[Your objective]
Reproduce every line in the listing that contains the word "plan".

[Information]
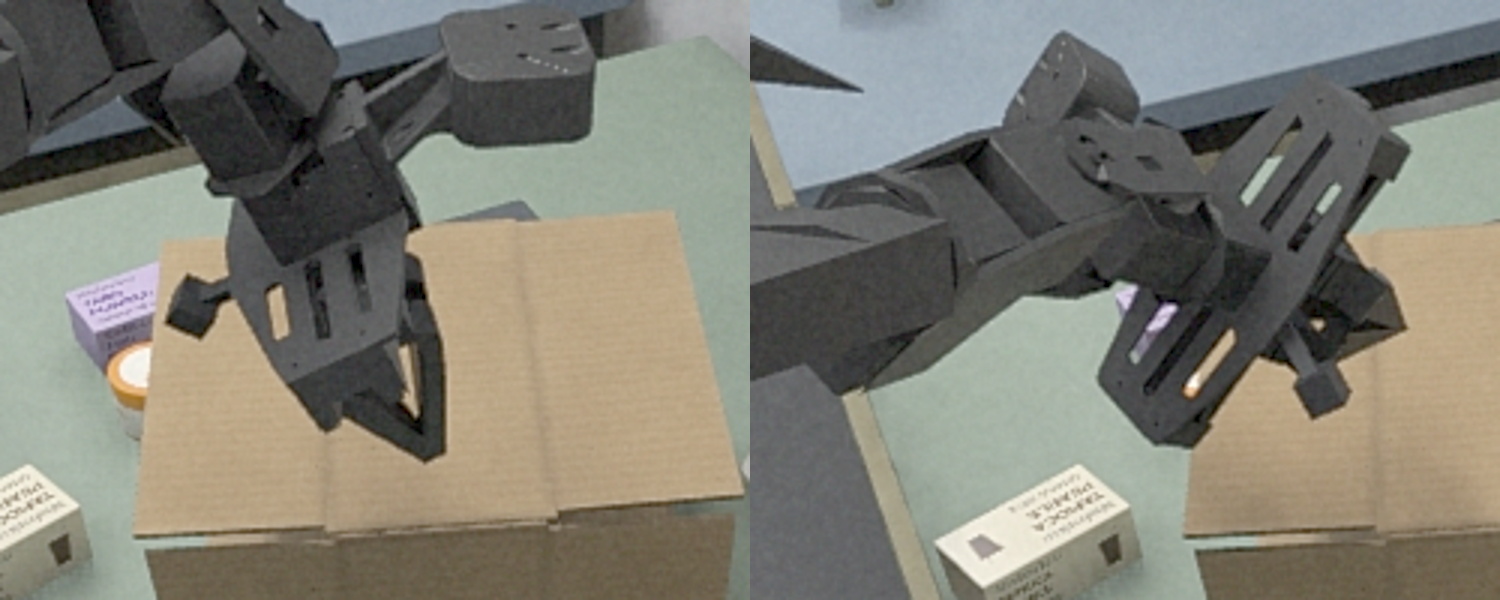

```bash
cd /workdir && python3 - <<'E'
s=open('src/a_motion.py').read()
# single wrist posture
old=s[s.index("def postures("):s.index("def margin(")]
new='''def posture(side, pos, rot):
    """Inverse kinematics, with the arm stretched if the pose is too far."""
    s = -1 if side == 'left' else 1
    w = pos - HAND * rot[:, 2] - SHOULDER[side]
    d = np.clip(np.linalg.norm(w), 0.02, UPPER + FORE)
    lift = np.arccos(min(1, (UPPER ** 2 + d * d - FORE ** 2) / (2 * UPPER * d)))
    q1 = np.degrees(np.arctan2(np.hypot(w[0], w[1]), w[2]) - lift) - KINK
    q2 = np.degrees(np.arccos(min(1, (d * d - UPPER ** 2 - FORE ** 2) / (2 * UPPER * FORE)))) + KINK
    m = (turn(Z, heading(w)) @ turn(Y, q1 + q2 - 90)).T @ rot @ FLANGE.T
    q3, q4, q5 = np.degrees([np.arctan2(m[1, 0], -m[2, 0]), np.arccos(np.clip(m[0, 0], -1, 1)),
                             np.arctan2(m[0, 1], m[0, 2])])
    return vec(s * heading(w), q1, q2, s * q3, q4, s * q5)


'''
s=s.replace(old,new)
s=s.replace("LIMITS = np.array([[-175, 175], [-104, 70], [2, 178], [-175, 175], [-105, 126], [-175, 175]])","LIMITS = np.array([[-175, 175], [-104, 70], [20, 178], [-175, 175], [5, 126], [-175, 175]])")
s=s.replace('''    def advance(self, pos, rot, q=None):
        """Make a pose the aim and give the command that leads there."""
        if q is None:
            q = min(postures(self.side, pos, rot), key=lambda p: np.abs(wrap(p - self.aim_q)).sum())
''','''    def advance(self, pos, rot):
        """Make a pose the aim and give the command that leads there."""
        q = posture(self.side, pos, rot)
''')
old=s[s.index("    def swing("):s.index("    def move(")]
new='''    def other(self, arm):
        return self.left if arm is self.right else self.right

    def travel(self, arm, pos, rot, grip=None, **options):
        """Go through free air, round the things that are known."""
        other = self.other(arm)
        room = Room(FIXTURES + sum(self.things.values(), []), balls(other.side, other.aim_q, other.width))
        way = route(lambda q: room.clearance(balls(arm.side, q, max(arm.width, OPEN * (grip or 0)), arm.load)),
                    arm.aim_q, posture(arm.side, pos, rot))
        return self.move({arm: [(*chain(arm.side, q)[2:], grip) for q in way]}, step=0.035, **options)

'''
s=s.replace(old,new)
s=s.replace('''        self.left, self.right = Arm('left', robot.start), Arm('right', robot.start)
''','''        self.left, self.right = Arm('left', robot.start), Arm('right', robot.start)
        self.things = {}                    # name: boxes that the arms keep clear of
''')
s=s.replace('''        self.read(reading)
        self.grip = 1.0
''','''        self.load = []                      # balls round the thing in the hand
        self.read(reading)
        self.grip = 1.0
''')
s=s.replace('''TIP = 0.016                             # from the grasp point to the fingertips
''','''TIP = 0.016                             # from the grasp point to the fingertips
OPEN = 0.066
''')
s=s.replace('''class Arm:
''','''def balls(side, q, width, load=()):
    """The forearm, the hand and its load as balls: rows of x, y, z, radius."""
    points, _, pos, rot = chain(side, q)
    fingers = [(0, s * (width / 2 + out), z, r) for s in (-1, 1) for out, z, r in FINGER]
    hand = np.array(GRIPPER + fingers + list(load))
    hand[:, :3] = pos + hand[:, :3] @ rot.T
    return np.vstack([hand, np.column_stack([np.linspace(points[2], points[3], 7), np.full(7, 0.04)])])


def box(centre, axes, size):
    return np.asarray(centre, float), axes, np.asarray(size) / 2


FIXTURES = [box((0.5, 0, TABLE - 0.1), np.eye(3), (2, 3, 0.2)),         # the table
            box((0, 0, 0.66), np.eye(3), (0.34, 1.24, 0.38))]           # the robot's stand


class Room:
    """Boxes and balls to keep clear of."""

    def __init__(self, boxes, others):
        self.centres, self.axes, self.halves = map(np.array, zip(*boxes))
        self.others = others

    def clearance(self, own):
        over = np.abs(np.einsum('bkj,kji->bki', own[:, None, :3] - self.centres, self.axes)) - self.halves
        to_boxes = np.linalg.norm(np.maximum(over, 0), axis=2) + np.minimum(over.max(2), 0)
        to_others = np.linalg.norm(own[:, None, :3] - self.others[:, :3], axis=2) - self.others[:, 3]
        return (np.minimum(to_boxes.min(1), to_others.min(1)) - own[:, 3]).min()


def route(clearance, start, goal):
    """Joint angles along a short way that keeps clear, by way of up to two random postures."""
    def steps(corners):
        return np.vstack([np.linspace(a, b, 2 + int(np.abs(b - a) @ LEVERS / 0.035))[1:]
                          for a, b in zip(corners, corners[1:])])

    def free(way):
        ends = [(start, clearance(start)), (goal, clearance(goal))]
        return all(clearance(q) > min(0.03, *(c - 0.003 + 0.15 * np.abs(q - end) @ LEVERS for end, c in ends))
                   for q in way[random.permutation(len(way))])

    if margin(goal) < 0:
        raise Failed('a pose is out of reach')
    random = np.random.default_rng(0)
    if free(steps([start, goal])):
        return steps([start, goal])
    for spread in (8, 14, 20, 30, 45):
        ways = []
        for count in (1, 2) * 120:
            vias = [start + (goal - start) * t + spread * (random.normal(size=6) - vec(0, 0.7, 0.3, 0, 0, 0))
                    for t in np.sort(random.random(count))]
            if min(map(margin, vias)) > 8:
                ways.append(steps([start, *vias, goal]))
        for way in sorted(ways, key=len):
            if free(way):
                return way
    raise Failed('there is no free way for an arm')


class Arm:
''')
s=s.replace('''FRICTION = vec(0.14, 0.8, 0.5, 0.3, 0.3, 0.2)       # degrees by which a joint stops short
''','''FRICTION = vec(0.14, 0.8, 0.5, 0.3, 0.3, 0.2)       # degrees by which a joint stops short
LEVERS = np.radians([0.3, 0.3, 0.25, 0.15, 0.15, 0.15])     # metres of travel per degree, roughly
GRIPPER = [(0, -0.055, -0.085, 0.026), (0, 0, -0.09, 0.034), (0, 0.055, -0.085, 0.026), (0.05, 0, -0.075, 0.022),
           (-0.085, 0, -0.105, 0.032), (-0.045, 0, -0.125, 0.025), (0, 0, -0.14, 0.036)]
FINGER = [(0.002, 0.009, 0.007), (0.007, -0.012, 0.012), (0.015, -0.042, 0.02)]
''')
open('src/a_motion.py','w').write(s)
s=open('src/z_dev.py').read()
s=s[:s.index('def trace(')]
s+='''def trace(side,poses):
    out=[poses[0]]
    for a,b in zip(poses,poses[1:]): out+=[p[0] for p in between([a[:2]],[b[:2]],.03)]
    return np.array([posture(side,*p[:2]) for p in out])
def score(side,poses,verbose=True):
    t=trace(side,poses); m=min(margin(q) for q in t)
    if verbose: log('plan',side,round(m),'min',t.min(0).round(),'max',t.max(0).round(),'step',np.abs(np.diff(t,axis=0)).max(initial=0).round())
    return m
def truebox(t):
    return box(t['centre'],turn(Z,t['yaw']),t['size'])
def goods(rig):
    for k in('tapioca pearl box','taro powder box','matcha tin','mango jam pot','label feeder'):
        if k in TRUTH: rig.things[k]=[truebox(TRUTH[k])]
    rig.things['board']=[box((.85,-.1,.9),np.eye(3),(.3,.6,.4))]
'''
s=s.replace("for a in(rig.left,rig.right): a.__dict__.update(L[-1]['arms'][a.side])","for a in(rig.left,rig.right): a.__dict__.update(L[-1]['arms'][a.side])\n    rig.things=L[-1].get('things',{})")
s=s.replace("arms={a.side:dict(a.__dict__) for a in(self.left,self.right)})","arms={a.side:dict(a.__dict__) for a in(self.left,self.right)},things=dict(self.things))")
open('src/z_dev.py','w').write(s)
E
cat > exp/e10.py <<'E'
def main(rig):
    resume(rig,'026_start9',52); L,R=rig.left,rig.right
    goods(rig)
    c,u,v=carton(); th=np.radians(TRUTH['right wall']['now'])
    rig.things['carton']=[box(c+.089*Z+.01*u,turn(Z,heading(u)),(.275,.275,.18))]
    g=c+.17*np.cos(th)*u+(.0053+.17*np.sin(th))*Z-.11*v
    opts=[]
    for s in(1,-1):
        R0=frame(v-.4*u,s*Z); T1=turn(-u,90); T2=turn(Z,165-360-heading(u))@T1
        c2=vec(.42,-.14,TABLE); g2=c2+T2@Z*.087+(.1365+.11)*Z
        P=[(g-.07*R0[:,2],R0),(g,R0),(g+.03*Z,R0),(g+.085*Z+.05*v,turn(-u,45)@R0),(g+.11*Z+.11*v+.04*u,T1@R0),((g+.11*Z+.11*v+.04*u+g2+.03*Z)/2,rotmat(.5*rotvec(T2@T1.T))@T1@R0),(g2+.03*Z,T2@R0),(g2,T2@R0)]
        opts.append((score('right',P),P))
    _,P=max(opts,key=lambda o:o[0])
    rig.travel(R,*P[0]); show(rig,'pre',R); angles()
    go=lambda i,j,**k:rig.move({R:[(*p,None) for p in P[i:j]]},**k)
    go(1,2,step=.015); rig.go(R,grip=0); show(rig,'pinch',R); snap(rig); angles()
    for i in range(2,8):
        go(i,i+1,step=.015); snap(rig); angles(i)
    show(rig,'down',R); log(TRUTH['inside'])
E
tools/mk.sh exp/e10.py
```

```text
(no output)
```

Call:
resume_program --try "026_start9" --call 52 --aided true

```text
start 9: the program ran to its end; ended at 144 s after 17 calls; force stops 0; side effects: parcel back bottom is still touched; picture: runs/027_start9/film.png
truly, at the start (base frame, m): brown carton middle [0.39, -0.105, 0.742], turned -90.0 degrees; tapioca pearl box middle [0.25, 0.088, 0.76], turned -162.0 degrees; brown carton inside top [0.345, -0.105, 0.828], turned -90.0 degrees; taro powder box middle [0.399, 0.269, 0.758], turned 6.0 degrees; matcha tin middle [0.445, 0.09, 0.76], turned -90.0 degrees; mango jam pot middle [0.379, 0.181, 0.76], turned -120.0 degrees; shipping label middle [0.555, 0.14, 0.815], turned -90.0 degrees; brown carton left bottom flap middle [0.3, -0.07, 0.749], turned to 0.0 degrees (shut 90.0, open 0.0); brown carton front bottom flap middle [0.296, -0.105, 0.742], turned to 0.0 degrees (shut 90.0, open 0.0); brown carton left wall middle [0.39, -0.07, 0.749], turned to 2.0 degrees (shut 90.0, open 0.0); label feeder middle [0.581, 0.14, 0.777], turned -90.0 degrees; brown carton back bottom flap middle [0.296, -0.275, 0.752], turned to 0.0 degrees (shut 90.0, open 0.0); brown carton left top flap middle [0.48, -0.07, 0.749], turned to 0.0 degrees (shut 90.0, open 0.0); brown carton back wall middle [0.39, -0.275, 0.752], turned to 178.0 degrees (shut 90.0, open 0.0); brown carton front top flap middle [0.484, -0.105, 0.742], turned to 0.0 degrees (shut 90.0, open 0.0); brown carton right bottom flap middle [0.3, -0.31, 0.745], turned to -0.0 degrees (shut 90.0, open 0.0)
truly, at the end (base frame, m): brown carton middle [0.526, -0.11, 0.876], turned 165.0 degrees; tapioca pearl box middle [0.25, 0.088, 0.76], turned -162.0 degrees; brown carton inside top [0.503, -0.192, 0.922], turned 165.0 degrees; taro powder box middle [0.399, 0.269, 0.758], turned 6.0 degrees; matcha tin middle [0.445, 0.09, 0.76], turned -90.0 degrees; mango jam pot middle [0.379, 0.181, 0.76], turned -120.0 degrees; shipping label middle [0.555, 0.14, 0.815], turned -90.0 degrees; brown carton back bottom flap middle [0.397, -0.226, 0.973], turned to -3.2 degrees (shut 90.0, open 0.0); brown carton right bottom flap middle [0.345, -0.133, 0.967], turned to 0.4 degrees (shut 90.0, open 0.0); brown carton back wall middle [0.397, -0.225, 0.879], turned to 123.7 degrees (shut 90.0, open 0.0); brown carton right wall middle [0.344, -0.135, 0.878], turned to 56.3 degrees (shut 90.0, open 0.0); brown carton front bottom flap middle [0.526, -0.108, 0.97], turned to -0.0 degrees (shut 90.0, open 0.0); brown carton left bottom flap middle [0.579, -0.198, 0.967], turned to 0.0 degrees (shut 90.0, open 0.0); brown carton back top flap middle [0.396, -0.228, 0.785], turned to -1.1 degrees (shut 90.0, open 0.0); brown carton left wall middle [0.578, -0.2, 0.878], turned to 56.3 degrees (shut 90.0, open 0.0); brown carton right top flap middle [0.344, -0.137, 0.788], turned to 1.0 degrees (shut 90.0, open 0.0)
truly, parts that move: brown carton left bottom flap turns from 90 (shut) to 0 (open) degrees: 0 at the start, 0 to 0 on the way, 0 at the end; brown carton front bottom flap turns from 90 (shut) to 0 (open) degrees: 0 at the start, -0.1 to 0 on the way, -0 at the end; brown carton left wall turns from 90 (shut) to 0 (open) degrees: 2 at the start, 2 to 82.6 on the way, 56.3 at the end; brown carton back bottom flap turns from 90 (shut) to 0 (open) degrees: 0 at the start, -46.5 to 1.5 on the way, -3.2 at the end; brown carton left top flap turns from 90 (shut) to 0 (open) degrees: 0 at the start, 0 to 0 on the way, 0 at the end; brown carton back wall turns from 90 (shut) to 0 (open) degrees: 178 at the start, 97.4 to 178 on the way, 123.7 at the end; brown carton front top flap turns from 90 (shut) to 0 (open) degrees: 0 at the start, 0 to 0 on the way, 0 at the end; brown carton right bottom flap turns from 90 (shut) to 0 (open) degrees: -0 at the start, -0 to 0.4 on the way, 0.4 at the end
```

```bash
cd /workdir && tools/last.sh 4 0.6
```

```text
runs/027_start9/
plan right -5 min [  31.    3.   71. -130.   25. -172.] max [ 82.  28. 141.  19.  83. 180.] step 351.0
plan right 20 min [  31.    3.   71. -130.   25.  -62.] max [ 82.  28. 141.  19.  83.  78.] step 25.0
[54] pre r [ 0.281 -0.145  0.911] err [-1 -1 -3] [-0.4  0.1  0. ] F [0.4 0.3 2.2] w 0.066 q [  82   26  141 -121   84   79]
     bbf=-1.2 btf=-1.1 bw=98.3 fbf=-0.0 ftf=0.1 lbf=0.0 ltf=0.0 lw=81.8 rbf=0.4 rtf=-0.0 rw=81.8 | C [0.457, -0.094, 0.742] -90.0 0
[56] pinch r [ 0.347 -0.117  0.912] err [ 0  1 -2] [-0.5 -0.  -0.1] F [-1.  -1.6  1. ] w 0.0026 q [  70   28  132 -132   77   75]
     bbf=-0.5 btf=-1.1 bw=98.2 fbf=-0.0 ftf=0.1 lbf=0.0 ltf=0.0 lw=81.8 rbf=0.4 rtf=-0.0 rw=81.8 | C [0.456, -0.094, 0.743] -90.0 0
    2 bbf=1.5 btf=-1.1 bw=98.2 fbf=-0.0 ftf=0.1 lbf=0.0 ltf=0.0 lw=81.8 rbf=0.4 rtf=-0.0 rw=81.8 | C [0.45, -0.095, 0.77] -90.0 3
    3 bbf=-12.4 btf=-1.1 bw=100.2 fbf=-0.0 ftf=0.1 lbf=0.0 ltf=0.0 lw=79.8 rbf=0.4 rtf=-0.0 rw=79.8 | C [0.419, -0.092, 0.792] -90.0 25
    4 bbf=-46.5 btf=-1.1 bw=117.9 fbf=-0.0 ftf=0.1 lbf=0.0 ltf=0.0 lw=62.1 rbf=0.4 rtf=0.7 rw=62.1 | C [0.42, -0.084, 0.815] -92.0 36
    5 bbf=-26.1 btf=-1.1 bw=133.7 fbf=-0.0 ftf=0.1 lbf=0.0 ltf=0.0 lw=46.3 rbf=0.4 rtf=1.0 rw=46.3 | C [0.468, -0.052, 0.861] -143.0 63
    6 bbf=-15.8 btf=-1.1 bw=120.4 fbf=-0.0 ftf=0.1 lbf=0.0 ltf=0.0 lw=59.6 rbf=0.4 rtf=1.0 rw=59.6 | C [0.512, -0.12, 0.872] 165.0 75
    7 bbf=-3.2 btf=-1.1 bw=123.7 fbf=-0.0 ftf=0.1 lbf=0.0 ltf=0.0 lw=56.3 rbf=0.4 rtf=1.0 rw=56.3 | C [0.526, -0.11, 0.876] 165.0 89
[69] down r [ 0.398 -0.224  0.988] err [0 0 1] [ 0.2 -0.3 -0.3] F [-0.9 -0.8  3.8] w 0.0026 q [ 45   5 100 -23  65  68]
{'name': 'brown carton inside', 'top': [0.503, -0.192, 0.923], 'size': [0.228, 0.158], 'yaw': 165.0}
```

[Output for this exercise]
    if verbose: log('plan',side,round(m),'min',t.min(0).round(),'max',t.max(0).round(),'step',np.abs(np.diff(t,axis=0)).max(initial=0).round())
plan right -5 min [  31.    3.   71. -130.   25. -172.] max [ 82.  28. 141.  19.  83. 180.] step 351.0
plan right 20 min [  31.    3.   71. -130.   25.  -62.] max [ 82.  28. 141.  19.  83.  78.] step 25.0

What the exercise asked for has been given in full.